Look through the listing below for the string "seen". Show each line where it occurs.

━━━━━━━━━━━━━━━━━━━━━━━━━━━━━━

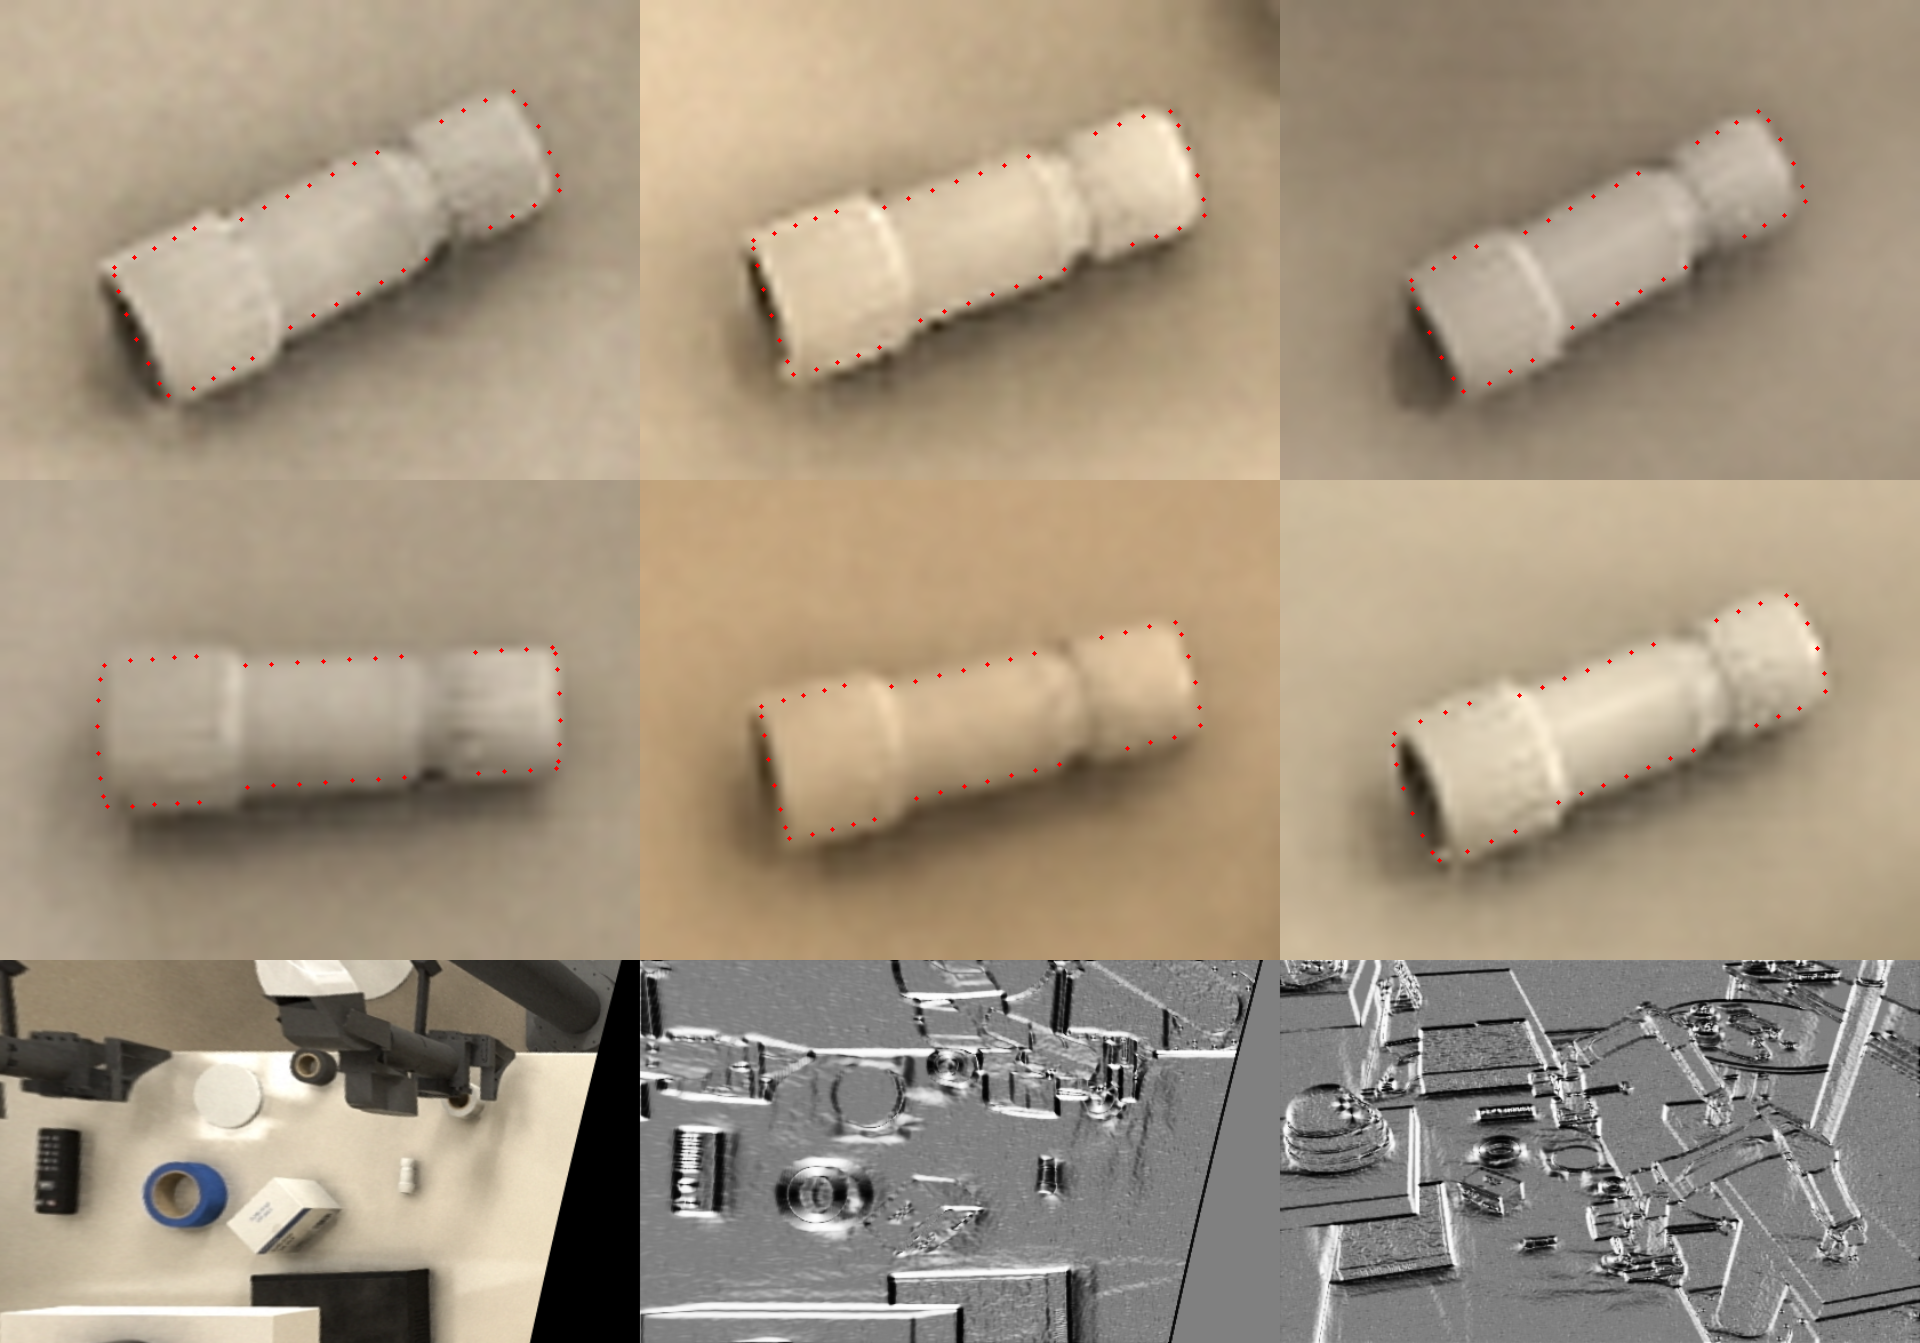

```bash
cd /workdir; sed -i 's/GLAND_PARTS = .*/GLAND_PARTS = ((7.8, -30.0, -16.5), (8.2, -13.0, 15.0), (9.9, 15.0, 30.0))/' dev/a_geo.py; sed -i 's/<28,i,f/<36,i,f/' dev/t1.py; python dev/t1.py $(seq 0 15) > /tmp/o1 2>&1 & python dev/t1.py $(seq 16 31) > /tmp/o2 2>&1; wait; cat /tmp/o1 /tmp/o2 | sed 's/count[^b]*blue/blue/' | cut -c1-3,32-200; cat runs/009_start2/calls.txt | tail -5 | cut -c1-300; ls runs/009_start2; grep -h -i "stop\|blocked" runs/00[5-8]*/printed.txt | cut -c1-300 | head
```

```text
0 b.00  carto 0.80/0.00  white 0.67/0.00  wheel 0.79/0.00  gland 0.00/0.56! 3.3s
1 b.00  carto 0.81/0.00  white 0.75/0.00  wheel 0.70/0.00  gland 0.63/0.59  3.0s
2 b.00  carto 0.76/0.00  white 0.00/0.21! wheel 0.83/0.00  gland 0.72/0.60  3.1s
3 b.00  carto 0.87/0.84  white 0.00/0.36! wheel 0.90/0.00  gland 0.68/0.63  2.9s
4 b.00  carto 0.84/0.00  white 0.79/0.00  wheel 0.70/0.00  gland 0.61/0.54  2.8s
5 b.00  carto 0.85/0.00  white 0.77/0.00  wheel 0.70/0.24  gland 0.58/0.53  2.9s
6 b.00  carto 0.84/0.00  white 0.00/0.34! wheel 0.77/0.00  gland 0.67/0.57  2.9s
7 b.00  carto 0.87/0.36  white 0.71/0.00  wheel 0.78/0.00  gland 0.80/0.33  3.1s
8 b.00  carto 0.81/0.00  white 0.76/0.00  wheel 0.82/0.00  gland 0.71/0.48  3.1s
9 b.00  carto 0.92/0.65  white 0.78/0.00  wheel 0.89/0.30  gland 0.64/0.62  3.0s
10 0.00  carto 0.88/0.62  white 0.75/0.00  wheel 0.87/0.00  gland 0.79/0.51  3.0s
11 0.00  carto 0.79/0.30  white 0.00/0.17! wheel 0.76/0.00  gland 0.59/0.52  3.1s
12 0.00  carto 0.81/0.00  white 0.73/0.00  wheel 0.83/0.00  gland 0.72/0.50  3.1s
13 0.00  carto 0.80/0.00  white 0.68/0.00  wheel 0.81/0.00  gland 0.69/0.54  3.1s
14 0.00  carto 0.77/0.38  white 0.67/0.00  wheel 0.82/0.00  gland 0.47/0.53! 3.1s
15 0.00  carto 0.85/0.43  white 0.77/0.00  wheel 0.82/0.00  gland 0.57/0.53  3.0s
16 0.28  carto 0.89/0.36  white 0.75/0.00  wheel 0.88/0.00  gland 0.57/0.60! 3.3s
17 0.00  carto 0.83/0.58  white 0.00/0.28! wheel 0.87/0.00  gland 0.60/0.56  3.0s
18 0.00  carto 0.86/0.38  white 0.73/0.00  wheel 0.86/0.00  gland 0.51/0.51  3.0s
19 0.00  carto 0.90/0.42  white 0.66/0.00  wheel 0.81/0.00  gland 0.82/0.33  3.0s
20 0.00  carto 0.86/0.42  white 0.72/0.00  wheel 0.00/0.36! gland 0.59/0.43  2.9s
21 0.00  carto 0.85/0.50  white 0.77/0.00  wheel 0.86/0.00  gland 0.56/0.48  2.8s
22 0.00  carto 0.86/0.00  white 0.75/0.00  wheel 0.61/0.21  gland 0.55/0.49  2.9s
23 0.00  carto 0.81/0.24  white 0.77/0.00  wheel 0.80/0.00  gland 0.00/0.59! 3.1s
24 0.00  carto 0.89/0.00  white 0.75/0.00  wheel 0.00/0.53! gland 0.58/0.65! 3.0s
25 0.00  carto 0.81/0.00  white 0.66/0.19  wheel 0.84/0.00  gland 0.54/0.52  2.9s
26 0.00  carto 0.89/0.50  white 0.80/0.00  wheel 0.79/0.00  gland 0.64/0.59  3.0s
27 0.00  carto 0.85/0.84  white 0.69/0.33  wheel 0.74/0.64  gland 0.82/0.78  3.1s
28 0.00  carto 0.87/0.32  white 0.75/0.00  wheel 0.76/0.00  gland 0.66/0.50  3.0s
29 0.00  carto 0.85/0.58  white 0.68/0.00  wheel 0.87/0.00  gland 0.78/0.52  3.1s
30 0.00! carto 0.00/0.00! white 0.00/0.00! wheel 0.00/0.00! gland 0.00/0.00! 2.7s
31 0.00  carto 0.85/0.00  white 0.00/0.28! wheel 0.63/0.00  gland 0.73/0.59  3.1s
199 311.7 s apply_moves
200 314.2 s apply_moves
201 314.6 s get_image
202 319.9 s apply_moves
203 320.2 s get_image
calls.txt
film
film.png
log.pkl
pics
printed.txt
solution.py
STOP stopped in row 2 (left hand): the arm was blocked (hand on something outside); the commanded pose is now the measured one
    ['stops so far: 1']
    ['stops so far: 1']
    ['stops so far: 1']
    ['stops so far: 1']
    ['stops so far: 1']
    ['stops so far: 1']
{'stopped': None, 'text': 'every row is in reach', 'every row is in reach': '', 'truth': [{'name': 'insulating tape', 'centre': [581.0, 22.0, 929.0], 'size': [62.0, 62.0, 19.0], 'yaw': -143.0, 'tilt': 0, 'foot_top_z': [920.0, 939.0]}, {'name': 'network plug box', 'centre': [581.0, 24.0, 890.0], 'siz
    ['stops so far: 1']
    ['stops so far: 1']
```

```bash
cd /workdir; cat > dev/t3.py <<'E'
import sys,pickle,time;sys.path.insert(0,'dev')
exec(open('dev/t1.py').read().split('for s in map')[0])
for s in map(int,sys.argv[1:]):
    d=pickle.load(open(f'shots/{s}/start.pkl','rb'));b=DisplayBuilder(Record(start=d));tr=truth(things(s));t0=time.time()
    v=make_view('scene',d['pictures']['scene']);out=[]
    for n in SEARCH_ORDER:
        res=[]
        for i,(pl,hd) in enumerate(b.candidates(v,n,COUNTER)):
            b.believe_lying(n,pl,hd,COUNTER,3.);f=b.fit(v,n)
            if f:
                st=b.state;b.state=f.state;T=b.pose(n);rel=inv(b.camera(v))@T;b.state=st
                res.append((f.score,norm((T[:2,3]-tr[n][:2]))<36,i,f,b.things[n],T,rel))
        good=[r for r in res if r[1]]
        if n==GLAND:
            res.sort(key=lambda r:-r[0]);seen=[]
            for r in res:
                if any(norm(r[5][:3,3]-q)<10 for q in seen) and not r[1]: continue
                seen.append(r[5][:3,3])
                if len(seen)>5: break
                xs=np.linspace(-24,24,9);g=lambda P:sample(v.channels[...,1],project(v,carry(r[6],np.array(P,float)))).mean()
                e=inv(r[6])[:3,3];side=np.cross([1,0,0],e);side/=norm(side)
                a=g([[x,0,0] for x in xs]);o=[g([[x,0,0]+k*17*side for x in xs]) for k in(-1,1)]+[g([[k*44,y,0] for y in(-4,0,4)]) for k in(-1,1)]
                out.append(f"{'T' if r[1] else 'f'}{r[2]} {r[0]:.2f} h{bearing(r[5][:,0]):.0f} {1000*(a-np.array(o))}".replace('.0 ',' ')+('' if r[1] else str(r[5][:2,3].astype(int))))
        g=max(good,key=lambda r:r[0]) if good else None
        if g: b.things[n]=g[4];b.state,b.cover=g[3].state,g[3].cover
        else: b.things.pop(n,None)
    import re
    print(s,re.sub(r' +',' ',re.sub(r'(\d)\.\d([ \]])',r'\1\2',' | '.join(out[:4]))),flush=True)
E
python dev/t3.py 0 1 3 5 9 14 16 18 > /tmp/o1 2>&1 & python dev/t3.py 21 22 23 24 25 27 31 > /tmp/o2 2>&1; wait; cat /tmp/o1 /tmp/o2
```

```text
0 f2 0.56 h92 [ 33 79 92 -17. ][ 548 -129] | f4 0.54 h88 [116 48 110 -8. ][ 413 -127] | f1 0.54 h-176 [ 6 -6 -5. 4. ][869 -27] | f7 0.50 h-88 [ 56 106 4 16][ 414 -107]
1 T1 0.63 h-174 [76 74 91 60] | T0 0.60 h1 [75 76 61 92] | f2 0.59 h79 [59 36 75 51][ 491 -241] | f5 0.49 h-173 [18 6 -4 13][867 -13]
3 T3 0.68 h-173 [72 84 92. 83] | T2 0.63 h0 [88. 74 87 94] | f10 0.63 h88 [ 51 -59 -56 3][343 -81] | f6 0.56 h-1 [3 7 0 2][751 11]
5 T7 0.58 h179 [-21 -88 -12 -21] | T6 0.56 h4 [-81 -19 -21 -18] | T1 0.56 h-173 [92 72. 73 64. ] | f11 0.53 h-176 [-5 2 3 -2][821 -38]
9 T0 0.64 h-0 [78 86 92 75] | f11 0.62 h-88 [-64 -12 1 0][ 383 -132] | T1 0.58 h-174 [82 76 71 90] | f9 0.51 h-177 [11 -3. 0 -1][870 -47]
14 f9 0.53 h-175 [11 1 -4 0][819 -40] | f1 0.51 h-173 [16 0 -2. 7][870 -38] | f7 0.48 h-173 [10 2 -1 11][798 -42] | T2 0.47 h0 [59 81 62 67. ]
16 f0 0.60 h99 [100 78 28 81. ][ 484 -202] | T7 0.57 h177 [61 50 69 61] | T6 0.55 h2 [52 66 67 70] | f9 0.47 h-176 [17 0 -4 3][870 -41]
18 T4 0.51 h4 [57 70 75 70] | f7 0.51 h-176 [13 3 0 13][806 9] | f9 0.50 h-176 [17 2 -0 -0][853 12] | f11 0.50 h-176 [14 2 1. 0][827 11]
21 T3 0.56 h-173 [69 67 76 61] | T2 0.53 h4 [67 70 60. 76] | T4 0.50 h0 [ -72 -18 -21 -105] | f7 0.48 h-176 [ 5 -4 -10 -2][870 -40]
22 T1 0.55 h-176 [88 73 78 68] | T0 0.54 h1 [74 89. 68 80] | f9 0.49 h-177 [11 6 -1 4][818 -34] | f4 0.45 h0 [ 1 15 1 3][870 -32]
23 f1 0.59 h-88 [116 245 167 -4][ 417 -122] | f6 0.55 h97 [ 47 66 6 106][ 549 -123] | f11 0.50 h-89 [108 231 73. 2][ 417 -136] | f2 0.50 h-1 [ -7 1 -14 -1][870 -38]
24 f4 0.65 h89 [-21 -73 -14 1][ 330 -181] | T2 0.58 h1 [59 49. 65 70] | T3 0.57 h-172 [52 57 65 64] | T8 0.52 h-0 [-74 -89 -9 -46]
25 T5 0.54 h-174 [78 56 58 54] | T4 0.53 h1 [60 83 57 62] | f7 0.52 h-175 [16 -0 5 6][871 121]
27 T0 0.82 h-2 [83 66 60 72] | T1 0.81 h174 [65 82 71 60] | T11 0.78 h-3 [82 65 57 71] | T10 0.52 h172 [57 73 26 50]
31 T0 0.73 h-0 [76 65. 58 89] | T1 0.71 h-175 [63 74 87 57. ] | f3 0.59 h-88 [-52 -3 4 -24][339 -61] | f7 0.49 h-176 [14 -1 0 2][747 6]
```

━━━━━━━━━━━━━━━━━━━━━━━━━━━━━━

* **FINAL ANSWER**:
            res.sort(key=lambda r:-r[0]);seen=[]
                if any(norm(r[5][:3,3]-q)<10 for q in seen) and not r[1]: continue
                seen.append(r[5][:3,3])
                if len(seen)>5: break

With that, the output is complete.